外観のデザインは、VAIO ZやVAIO Sとの親和性を重視している。梶尾氏によれば、ラインアップ全体でデザインの統一感を出すことで、「VAIOのモバイルノートPCはこうだ」というメッセージを打ち出す意味があるという。
Ultrabookでよく見られるくさび形ボディではなく、前面から背面まで厚みが変わらないフルフラットなフォルムを採用したほか、斜めにカットして薄さとシャープさを演出した前面のライン、液晶ディスプレイを開くと背面のヒンジ部が底面に回り込んでスタンド代わりになる機構といった特徴は、上位モデルのVAIO ZやVAIO Sを踏襲している。
ボディの素材は、天面がヘアライン加工を施したアルミニウム、パームレストと一体化したキーボードベゼルがマグネシウム合金の1枚板、底面から側面のボトムカバーは強化樹脂、液晶ディスプレイのヒンジ部は樹脂に鏡面仕上げのメッキ、液晶ディスプレイのフレーム部は樹脂だ。
天面の高級感はなかなかのもので、明るいシルバーのボディカラーにヘアライン加工のアルミ天板がよく映える。「VAIOのモバイルノートはカーボンやマグネシウム合金を天面に使うことが多いので、こうした明るいシルバーにヘアラインが入ったような仕上げは難しい。なので、ひときわ目立つかもしれない」と梅津氏は語る。
ボトムカバーはコストの関係もあって金属ではなく、強化樹脂を用いているが、見た目はマグネシウム合金のパームレストに近く、チープさは感じない。この強化樹脂はAndroidタブレット「Sony Tablet S」の背面にも使われているものだ。
堅牢性に関しては、VAIO Zから薄型で剛性を保てるボディデザインを継承したことで、それより厚みがあるVAIO Tではかなりガッシリした作りになった。
具体的には、肉厚のボトムカバーが底面から側面(前面を除く3面)まで一体成形で、マグネシウム合金のパームレストも前面で折り曲がって一体成形としている。これを上下からしっかりとかみ合わせることで、剛性を高めた。また、液晶ディスプレイ部も天面から側面を一体成形のアルミニウム板で構成し、背面に分厚いヒンジカバーを装着することで、開閉時にゆがんだりしない頑丈さを実現している。

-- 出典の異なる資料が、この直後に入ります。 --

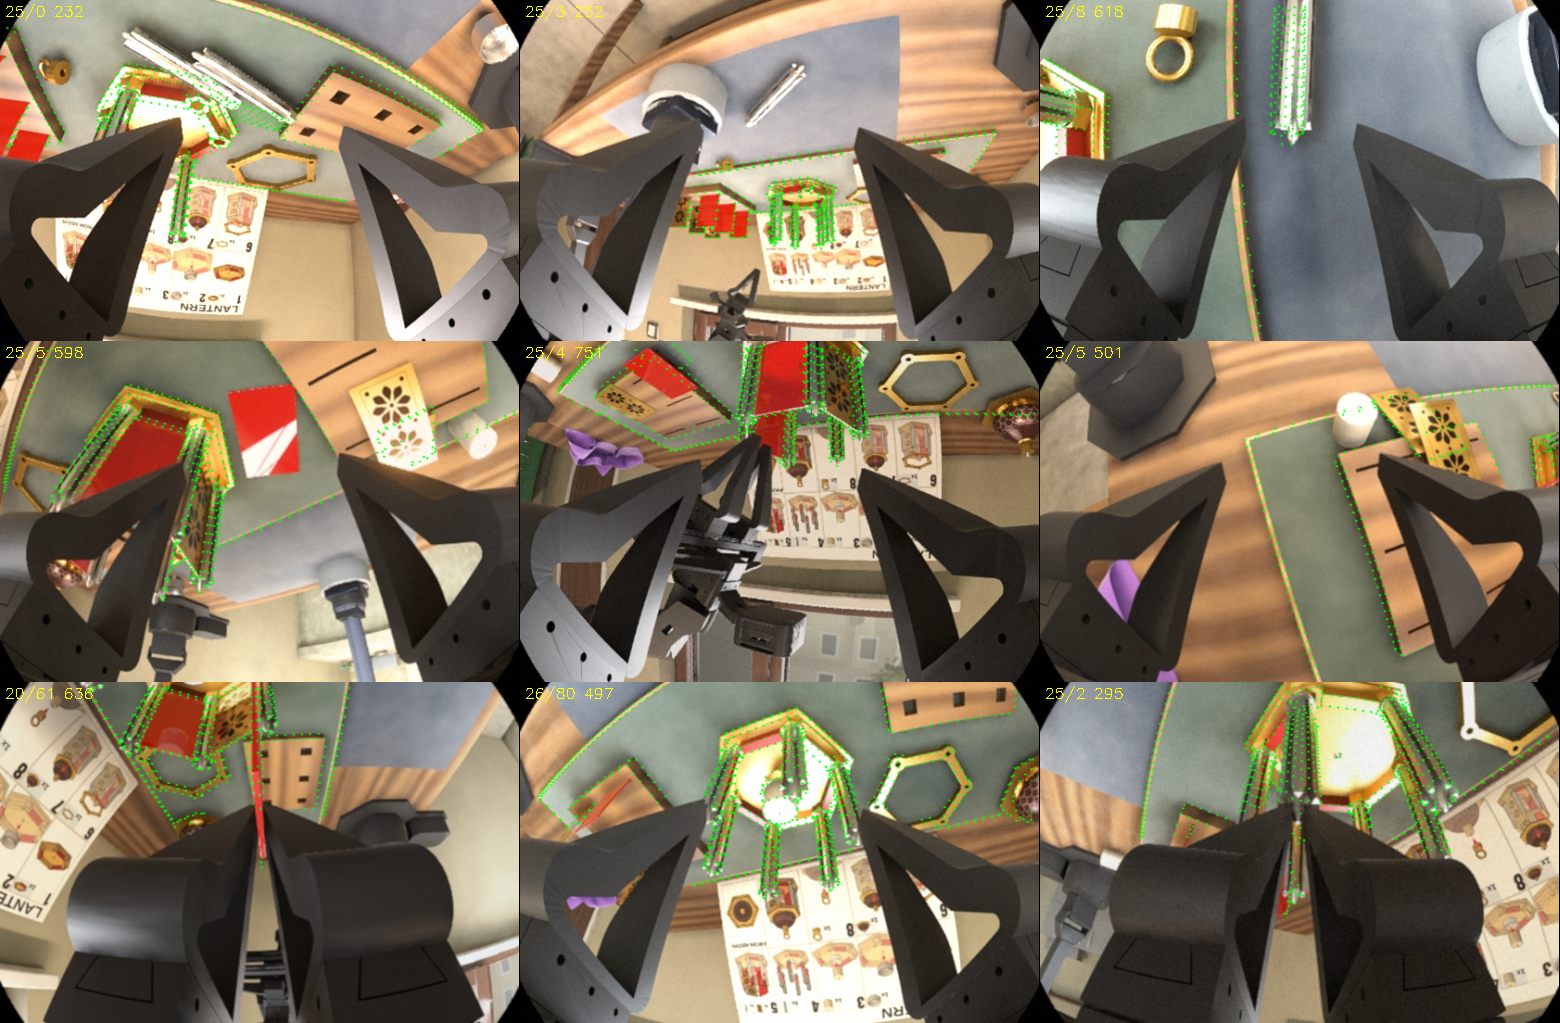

ボディの剛性について、梅津氏は「VAIO Zのデザインを継承したこともあるが、初期設計段階で、内部の構造、量産時に起こりうる問題や堅牢性をしっかり検証した結果が、剛性の高さにつながった」と説明する。
飛山氏は「この薄型ボディにして、剛性感の高いものを作れたことは満足している。それほど高くない価格帯でこれを実現できたのは狙い通り」と自信をのぞかせた。
製品を分解/改造すると、メーカー保証は受けられなくなります。内部で使用されている部品などは取材した機材のものであり、すべての個体に該当するわけではありません
それでは、新生VAIO Tの内部構造を見ていこう。分解した機材は標準仕様の13.3型モデル(SVT13119FJS)だ。実機の分解は飛山氏にお願いした。
まずは本体を裏返し、パームレスト直下に3本のコインネジで固定されたバッテリーパックを取り外す。ノートPCのバッテリーパックは通常、レバー操作でスライドさせて着脱するような機構を採用するが、すき間ができてグラグラしてしまうのと、厚みが増すため、底面カバー部と一体化したバッテリーパックをネジでガッチリと固定し、剛性感を出している。この機構もVAIO Zから受け継いだものだ。
このバッテリーパックは13.3型モデルと11.6型モデルで共通化されており、リチウムイオンバッテリーの容量はいずれも45ワットアワー(11.1ボルト/4050ミリアンペアアワー)を確保する。バッテリー駆動時間は、11.6型/13.3型の店頭モデルで約6.5時間、11.6型/13.3型の直販モデルで約6.5〜約7.5時間(構成によって異なる)とされている。11.6型モデルとしてはやや長め、13.3型モデルとしては標準的か少々短めの公称値だ。
ちなみに、Ultrabookではバッテリーが完全に内蔵され、分解しないと着脱できない製品が多いが、VAIO Tは手元に硬貨さえあれば、簡単にバッテリーを着脱できる。ただし、出荷状態でバッテリーは装着済みで、ユーザーが着脱することは想定していない。交換用バッテリーパックはオプションで提供されず、故障時などの交換はメーカーの保守サービスでの対応となる。